Hôtel Raspail-Montparnasse.
$$$ | HOTEL | Montparnasse was the art capital of the world in the ‘20s and ‘30s, and this affordable hotel captures some of that spirit by naming its rooms after some of the illustrious neighborhood stars—Picasso, Chagall, and Modigliani. Pay a bit extra for one of the three deluxe corner rooms, which have windows facing the Eiffel Tower. All are soundproofed, but none completely drown out the traffic below. Pros: convenient to métro and bus; many markets and cafés nearby; friendly staff. Cons: traffic noise; some rooms small; dated interiors with worn fabrics. | Rooms from: €190 | 203 bd. Raspail, 14e,Montparnasse | 01-43-20-62-86 | www.hotelraspailmontparnasse.com | 38 rooms | No meals | Station: Vavin.

Hôtel Sainte-Beuve.
$$$ | HOTEL | On a tranquil street between the Jardin du Luxembourg and Montparnasse’s cafés and brasseries sits this pleasant six-story hotel. The homey lobby and breakfast area are bathed in light, showcasing a wood-fire hearth, plump sofas, and Greek Revival columns. A contemporary style dominates uncluttered rooms decorated with wooden furnishings. Free Wi-Fi lets you stay connected. Pros: stylish decor; good location without the tourist crowds; close to major métro lines.

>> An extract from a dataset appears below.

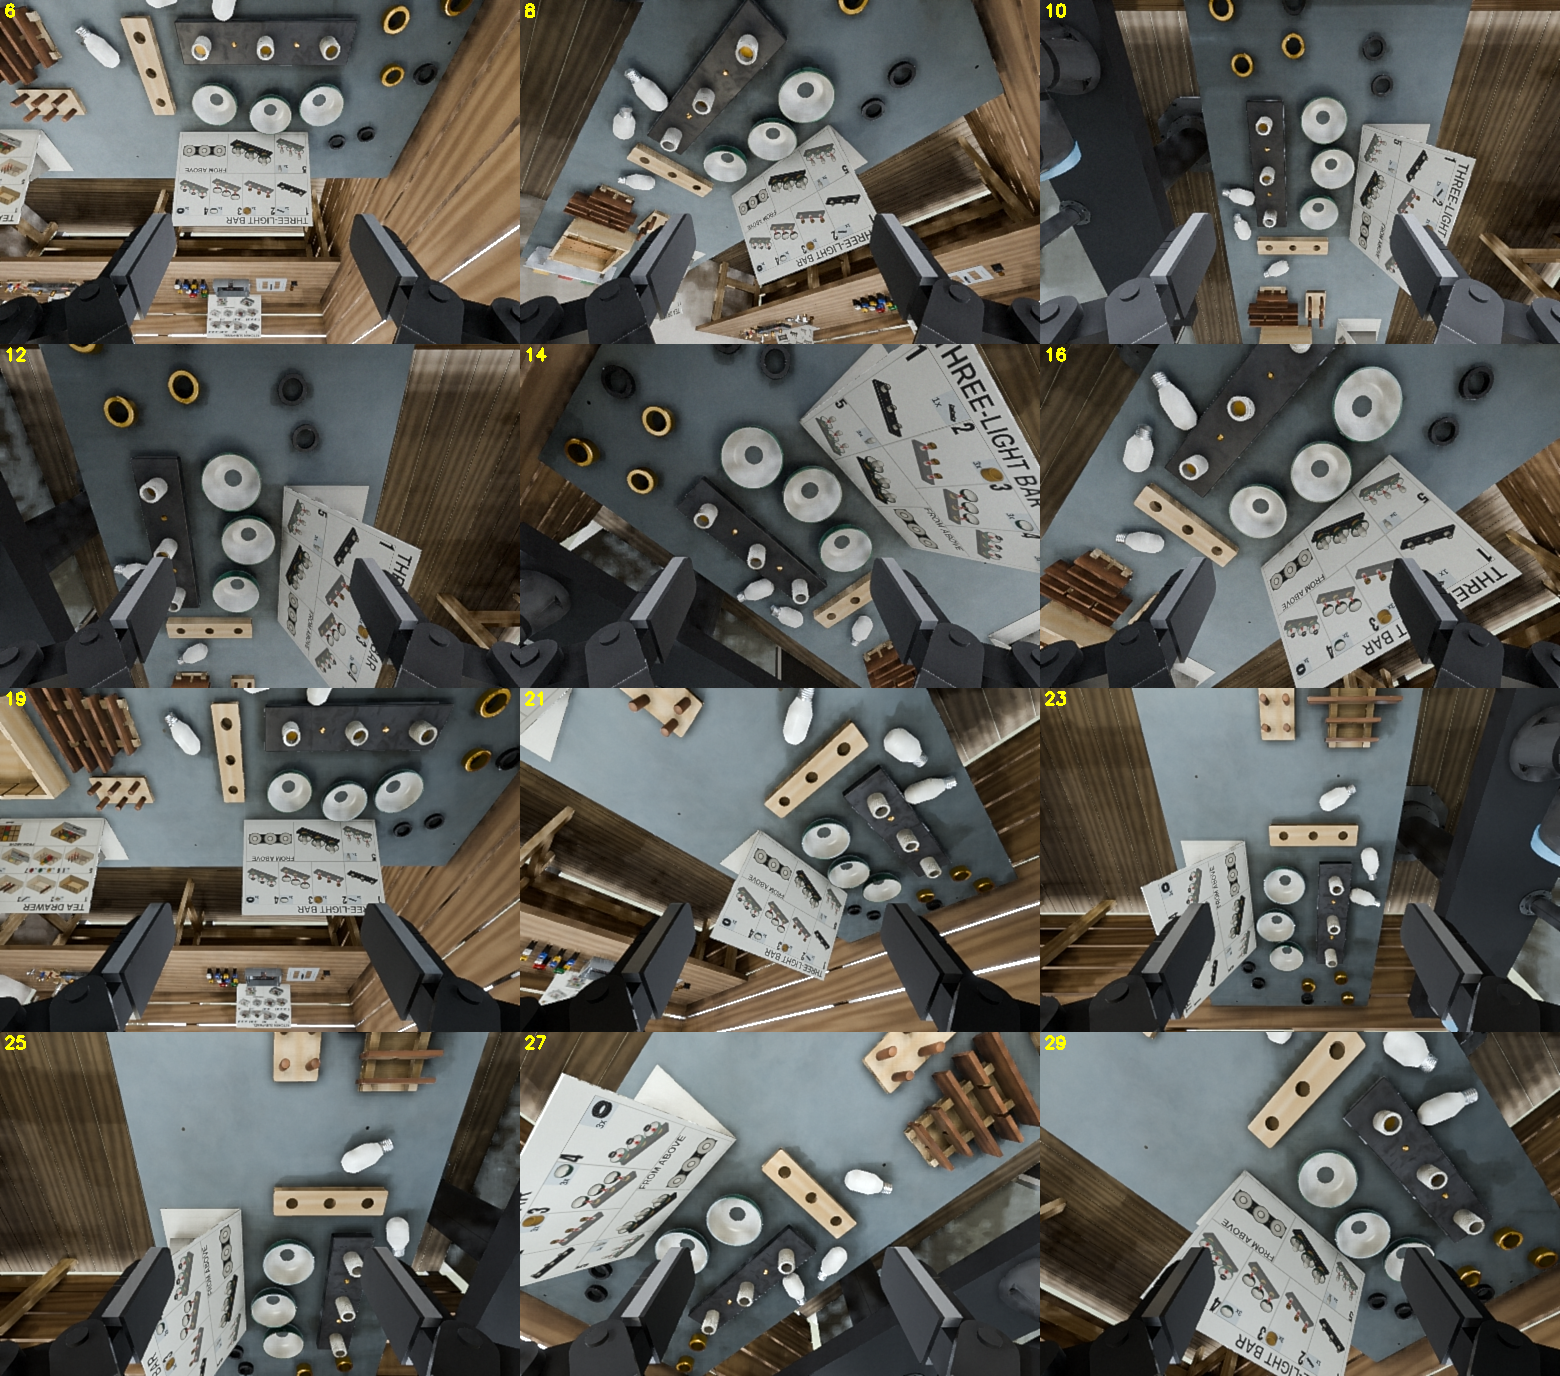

Cons: 20-minute walk to the Latin Quarter or St-Germain-des-Prés; small rooms and elevator; unremarkable service. | Rooms from: €242 | 9 rue Ste-Beuve, 6e, Montparnasse | 01-45-48-20-07 | www.hotelsaintebeuve.com | 21 rooms, 1 suite | No meals | Station: Vavin.


BLC Design Hotel.
$$$ | HOTEL | In the young and trendy area between Bastille and Nation, the BLC pays homage to everything blanc, hence the name. Minimalist rooms are done up in stark white tones with splashes of muted colors from oversize photographic murals and iridescent lamps. Flat-screen TVs, modern fixtures, and metallic mosaic tiles make up the simple designer look that oozes urban chic. The hotel attracts a hip, fashion-conscious crowd. Pros: cool, contemporary interior; free Wi-Fi access; good location in a lively neighborhood. Cons: small spaces; renovations needed in some bathrooms; expensive rates. | Rooms from: €225 | 4 rue Richard Lenoir, 11e, Oberkampf | 01-40-09-60-16 | www.blcdesign-hotel-paris.com | 29 rooms | No meals | Station: Charonne, Ledru Rollin.

Hôtel Gavarni.
$$$ | HOTEL | Considering the traditional, almost old-fashioned Parisian decor, you may be surprised to learn that this lodging, located in a chic residential neighborhood, is one of the city’s first certified eco-friendly hotels. The dedication to the environment is more than skin deep, and the staff uses energy- and water-saving measures and serves fair-trade foods at breakfast. Rooms have flat-screen TVs and free Wi-Fi access. Upgrade to one of the larger suites—the Trocadero Suite has a view of the Eiffel Tower. Pros: organic breakfast; charming neighborhood; friendly welcome. Cons: a few blocks to the nearest métro; standard rooms and bathrooms quite small; few amenities. | Rooms from: €190 | 5 rue Gavarni, 16e, Passy | 01-45-24-52-82 | www.gavarni.com | 21 rooms, 4 suites | No meals.

Le Sezz.
$$$$ | HOTEL | Created by French furniture designer Christophe Pillet in a chic residential district of Paris, Le Sezz mixes rough stone walls with splashes of tomato red and mustard yellow for the ultimate bachelor-pad feel. One-way-glass walls separate the sleeping areas from the bathrooms, many of which have tubs big enough for two. The owner has pushed the trend of scaled-down reception desks even further by not having one at all. All the paperwork is done in advance, so you can go directly to your room. A champagne bar and Espace Bien-Être (“well-being center,” or spa) cater to jet-setters. Pros: trendy designer decor; huge bathtubs; quiet location. Cons: close to Eiffel Tower but not much else; limited service for a hotel in this price range; breakfast area feels cold and somber. | Rooms from: €290 | 6 av. Frémiet, 16e,Passy-Auteuil | 01-56-75-26-26 | www.paris.hotelsezz.com | 13 rooms, 13 suites | No meals | Station: Passy.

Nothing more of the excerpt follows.